Idus de marzo
En este ruedo solo hay una platea de burócratas rellenando el crucigrama de su plan de pensiones
Permítanme que empiece esta vez por los clásicos, cada vez más necesarios en este mundo de pocas luces y menguada fe. Aun a costa de repetirla, la historia vale la pena.
Narra el gran Plutarco que avisado el emperador Julio César del grave riesgo que le acechaba con los idus de marzo (en torno al quince de martius según el calendario romano) acudió de todos modos al Senado confiado en su aureola invencible y se cachondeó un poco del pobre adivino diciéndole: “Los idus de marzo ya han llegado”. A lo que el adivino, que debía de ser gallego, ante tanta rechifla le espetó aquello de “han llegado pero todavía no han acabado”.

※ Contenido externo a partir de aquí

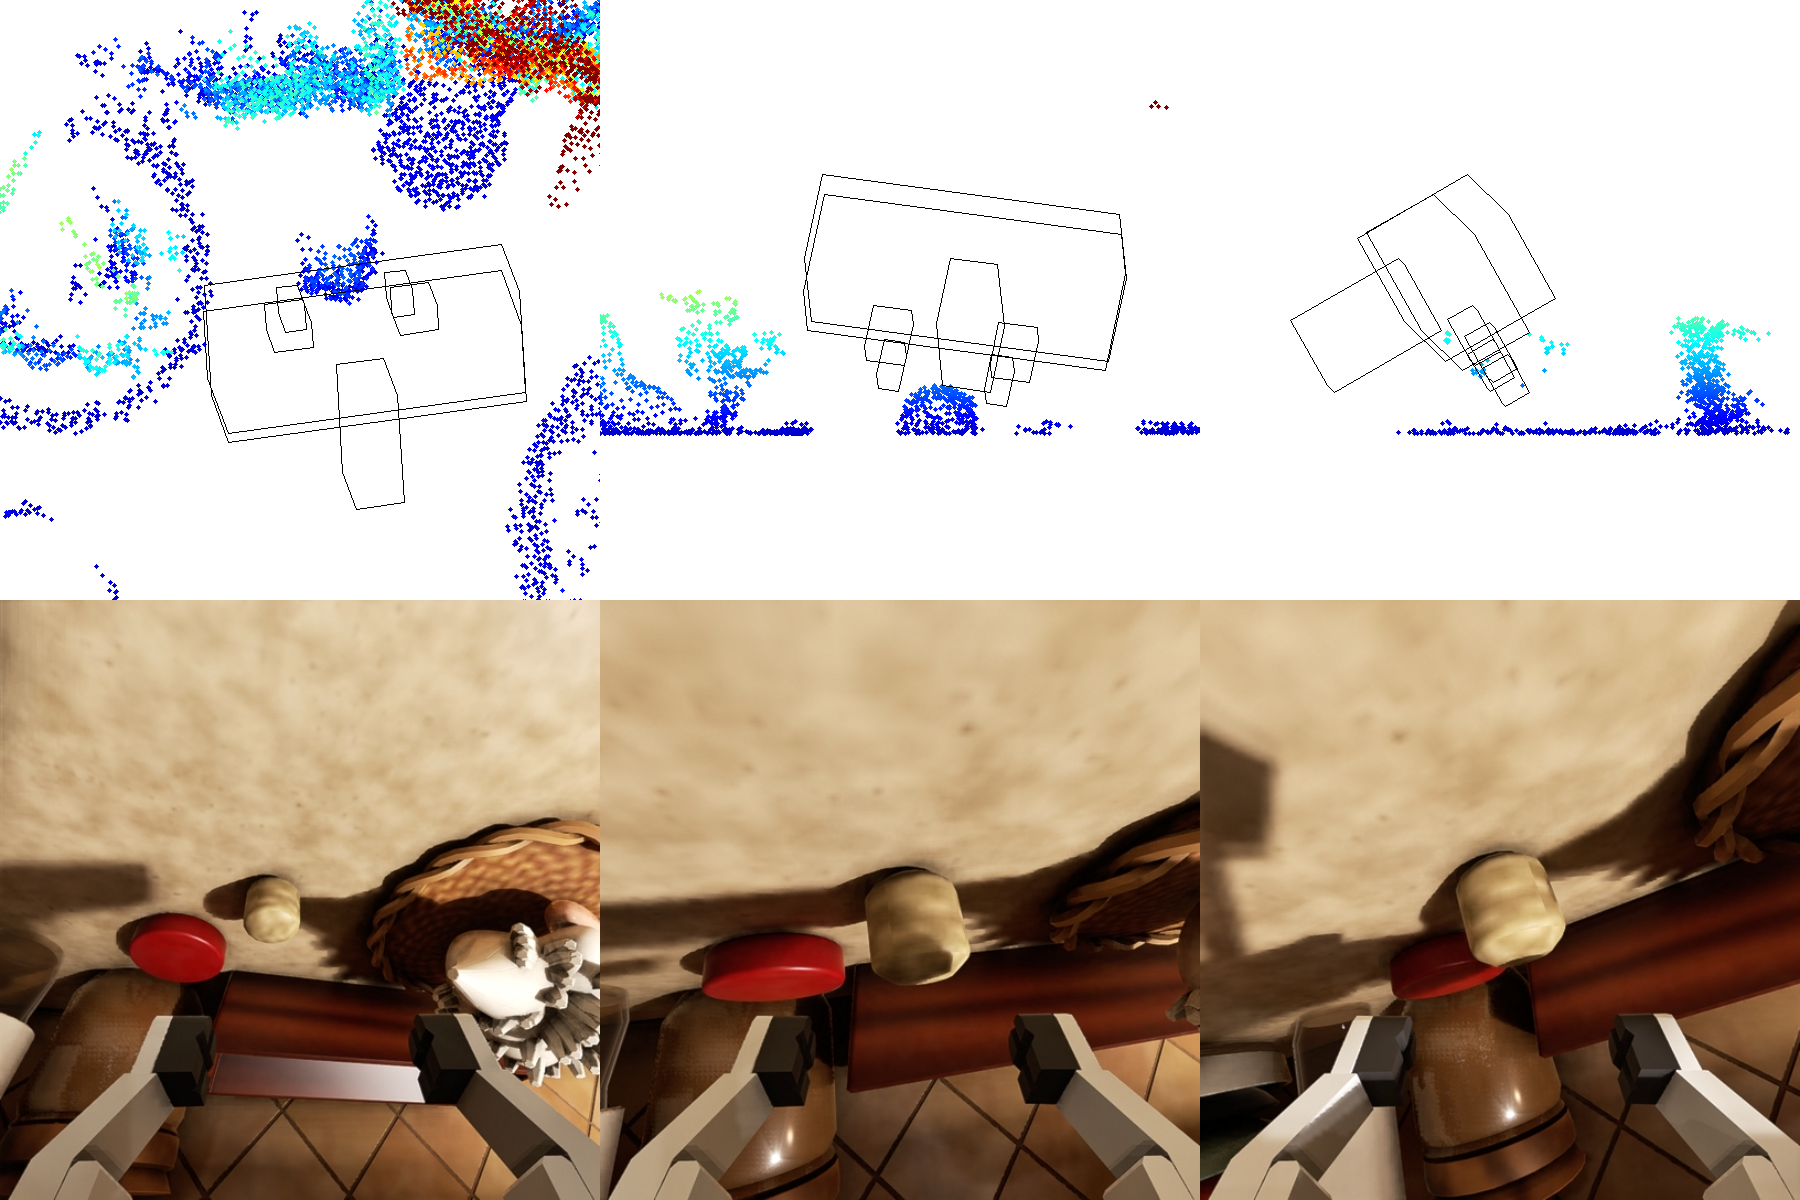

Aconteció el hecho en torno al año 40 antes de Cristo pero la leyenda sigue vigente en Hollywood, en Atenas, en Madrid y en Compostela. A tenor del anuncio presidencial también en una cámara romana (SPQ) en torno al 30 de este mes conoceremos tanto la gravedad del paciente como el alcance del recorte presupuestario, la miel y la cicuta. Nuestro emperador tiene a gala no haber consultado con ningún adivino sino que presume de la ciencia económica que chamulla en inglés Guindos y promete aquella docta conducta de no engordar la cuenta de beneficios de donde no se deduce que hay beneficios. Una teoría que me recuerda a otra hipótesis conservadora que maneja en otros terrenos de juego del Imperio el incombustible Clemente: “Empatando no se pierde”.
Todo muy teatral, grave y romano como acostumbra el de Pontevedra desde que tomó el mando y desfila al paso de las legiones. Ya digo que incluso Hollywood, tal vez mermado de ideas, anda al acecho de esta nueva reedición del ascenso y la caída del imperio romano (vale decir también del americano), pero el guion está servido. La plebe lanza pullas al yerno real a la salida del juzgado y la propia Corte Suprema se ve sacudida por los Idus: unos se sientan sin toga en el banquillo de los acusados, otros optan a la Sala Penal a pecho descubierto y algunos descubren en el vaivén de la calle Génova, entre la sede del PP y la Audiencia Nacional, que vienen gentes de Galicia y enseñan servilletas con cifras escritas en una gasolinera. Más trabajo para adivinos.
Los Idus, como decía el del Oráculo, han llegado pero no han acabado. Llegan imágenes de protestas de estudiantes ensangrentados que remiten al franquismo y otras de sindicatos que primero firman con los empresarios pero que luego llaman a la protesta, aunque me cueste pensar que lo primero no sea un impedimento de lo segundo. Y volvemos a las vueltas de la moviola, o como decía Rivas, de la Roda, ese gran invento de la humanidad: el naval de nuevo sin barcos y la pesca pendiente de resolución en el reparto de los mares; los medios en papel impreso salvando muchos bosques (sin duda la mejor noticia de la crisis laboral del periodismo) y la televisión pública estatal herida a muerte por la propia vocación de naufragio, en estos momento, de lo público, de todo lo público.
Mientras esto ocurre, ni aquí ni allá se adivinan paliativos, a no ser la buena marcha de los dos clubes gallegos en Segunda División, cuestión filosófica donde las haya, ya que consigue que el Dépor tenga más socios jugando contra el Alcoyano que en tiempos de Mauro Silva. Por si fuera poco, el nacionalismo se enfrasca en una lucha intestina contra sus propios demonios y, cuando hace falta realmente una bancada en la dura oposición, resulta que el muchacho de Os Peares les gana la mano a quienes deberían repartir cera. Baza de espadas, diría el maestro don Ramón, aunque en este Ruedo no hay ni carlistas ni afiladores, ni armas blancas ni damas negras, ni hogueras ni bradomines, solo un coro que aburre a las ovejas; ni siquiera un concurso de plañideras, solo una platea de burócratas rellenando el crucigrama de su plan de pensiones, consultando de reojo en la blackberry la fecha de caducidad de su escaño.